Salim Al-Deen explored, and comprehensively taught us, many theories of modern drama, such as 'Narrative style of Bangla Natto,' 'Comparative Drama Studies', 'Fusion in drama' and 'The Integra list Theory' (Doito Odoito Badi Totto). Through all his theories he tried to prove that we Bangalis have our own dramaturgical tradition that is independent, and separate from, Western drama tradition and practice.
The non-academic aspect of his teaching were simple walks during mornings and evenings - conducted by him, with even students from different departments joining in. During these walks he expounded on Nature, its sound, on trees, birds, butterflies, and especially the relation between Nature and living creatures. This way the total campus and the environs of Jahangirnagar University became the classroom of Salim Al-Deen's non-academic lectures and tutorials.
We later entrants always felt that the first batch of students of the department were so lucky since they were closer to him. Sir treated them as his own children. Year after year the department expanded and Sir became the most senior teacher. Since he took the senior-most classes, he worried that it would create a generation gap between teachers and students. That development, he thought, would not be good for the department. After I joined the department as a teacher, he took me aside and said, "Ribon, be close with your students, sit with them by roadside tea-stalls and talk with them. Take care of their personal problems too."

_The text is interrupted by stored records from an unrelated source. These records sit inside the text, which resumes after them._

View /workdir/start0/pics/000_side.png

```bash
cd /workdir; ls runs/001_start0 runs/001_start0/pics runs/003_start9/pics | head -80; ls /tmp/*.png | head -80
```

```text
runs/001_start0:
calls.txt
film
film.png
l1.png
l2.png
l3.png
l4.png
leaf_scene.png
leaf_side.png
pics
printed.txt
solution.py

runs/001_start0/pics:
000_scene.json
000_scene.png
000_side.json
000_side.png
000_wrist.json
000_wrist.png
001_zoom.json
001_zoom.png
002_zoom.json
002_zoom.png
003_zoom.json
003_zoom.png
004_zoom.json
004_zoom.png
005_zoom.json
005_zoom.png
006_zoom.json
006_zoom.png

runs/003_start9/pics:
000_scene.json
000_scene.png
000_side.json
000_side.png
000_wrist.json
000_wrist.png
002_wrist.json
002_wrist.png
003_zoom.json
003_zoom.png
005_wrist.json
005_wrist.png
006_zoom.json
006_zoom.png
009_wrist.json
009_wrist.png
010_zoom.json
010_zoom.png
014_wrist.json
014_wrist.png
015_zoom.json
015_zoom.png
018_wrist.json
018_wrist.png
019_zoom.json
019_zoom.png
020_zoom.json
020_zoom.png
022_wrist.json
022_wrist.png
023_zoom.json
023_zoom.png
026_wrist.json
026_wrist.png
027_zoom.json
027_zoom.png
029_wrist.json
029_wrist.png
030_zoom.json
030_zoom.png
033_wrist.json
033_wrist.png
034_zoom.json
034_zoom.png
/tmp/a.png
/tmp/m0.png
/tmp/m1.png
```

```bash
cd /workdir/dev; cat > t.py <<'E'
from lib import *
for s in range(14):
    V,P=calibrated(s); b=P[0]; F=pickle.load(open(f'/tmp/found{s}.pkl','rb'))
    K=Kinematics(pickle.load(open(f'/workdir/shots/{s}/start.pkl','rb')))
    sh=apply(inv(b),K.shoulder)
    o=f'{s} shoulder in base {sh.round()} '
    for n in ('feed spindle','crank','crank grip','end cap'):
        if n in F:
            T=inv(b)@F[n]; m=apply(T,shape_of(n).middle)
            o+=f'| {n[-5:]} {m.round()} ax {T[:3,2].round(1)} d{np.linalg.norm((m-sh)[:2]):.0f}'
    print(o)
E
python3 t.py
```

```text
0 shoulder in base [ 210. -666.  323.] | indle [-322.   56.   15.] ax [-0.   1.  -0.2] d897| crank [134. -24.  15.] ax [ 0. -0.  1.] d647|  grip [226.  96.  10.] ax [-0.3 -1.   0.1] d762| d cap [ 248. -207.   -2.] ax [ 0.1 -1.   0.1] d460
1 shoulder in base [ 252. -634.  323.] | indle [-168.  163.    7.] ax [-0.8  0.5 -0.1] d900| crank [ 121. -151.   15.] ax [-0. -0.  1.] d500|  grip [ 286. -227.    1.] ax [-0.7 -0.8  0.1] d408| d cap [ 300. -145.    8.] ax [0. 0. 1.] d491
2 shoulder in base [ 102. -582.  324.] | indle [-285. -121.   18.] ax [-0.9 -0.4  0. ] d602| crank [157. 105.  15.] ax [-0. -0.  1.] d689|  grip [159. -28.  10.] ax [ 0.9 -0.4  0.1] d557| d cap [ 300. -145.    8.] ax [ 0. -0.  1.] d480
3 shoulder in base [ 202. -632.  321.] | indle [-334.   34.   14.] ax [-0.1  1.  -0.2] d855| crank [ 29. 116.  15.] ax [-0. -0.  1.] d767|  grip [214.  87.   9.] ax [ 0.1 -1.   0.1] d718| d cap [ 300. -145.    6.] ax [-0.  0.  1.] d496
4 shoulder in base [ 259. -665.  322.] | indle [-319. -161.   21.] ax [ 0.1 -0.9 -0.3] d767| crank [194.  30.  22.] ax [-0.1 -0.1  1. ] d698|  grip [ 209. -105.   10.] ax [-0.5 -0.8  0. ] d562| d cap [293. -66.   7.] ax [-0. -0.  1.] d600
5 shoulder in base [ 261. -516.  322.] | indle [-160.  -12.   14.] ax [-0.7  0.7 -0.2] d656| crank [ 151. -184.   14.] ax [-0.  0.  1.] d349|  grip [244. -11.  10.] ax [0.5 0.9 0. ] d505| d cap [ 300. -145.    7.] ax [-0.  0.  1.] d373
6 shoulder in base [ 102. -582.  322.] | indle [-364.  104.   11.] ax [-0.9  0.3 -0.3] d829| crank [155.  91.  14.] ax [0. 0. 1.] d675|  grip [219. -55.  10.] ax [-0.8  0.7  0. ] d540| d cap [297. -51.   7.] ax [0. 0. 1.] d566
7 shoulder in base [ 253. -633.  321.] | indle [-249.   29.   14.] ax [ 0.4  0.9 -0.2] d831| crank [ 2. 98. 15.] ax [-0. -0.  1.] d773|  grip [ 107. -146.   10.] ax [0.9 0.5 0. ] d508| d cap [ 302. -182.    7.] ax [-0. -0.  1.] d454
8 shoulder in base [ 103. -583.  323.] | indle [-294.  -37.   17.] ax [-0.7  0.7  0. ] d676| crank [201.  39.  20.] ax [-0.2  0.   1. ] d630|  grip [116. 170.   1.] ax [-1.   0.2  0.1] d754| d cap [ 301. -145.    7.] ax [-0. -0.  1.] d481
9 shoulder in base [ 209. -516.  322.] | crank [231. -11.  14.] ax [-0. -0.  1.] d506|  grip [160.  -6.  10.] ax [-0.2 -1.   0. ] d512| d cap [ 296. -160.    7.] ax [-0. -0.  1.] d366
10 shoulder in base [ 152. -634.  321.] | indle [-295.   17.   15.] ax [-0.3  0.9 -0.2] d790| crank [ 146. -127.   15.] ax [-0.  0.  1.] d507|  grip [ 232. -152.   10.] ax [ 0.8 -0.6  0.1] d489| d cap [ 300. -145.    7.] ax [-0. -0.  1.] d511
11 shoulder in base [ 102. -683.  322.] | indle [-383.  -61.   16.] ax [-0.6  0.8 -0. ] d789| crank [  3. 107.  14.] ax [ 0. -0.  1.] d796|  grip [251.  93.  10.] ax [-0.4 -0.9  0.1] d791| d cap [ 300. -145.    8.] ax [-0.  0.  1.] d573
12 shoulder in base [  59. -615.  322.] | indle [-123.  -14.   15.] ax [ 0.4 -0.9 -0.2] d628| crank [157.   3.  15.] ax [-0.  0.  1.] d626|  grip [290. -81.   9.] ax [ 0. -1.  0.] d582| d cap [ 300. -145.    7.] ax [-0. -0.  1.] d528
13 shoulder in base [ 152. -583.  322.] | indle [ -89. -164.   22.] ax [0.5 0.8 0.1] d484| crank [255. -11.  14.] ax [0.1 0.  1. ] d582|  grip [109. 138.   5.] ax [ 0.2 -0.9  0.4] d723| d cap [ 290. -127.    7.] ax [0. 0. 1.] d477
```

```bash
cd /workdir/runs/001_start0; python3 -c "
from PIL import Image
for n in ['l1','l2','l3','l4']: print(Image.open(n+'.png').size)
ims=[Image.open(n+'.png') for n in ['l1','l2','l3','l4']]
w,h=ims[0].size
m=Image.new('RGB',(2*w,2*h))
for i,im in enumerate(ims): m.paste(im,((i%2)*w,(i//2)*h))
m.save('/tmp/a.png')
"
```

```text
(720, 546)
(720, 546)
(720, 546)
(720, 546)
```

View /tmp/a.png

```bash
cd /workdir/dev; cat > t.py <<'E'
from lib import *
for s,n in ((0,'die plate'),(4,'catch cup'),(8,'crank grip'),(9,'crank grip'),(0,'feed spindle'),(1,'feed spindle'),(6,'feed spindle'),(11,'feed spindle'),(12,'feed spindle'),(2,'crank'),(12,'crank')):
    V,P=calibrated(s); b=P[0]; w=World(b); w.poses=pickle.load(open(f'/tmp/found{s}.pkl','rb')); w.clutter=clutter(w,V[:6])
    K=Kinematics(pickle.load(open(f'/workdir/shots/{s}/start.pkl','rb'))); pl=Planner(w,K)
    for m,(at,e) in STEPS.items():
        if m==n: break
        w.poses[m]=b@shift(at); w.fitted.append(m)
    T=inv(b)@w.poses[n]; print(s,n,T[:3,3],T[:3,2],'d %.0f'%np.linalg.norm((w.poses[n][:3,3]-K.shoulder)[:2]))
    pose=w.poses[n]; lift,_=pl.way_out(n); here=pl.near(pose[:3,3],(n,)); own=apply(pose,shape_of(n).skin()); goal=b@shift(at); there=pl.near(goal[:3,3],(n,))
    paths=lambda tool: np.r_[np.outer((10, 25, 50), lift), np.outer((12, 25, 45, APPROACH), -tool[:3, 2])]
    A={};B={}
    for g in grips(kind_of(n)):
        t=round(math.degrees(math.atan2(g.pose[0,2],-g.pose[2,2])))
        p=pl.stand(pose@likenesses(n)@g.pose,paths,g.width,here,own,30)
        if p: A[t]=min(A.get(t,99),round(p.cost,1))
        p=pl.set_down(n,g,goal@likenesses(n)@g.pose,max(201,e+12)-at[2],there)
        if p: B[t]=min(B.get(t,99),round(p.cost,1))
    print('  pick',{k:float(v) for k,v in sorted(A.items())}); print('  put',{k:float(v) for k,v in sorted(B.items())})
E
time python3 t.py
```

So many students shared their personal problems with him and he tried to solve it; in this way he became in an overarching sense Guru, Shilpo Pita, Guide, Philosopher and Lover. To me, simply put, he was my Baba (father).
I say to him now, wherever he is, and I am sure he is listening: "My Baba, I miss you very much. We (Ribon, Akash, Anusrita) will miss you at every moment of our lives."

Ribon Khandokar is an ex- student of Dr. Salim Al-Deen and currently Lecturer, Department of Drama & Dramatics, Jahangirnagar University, Savar.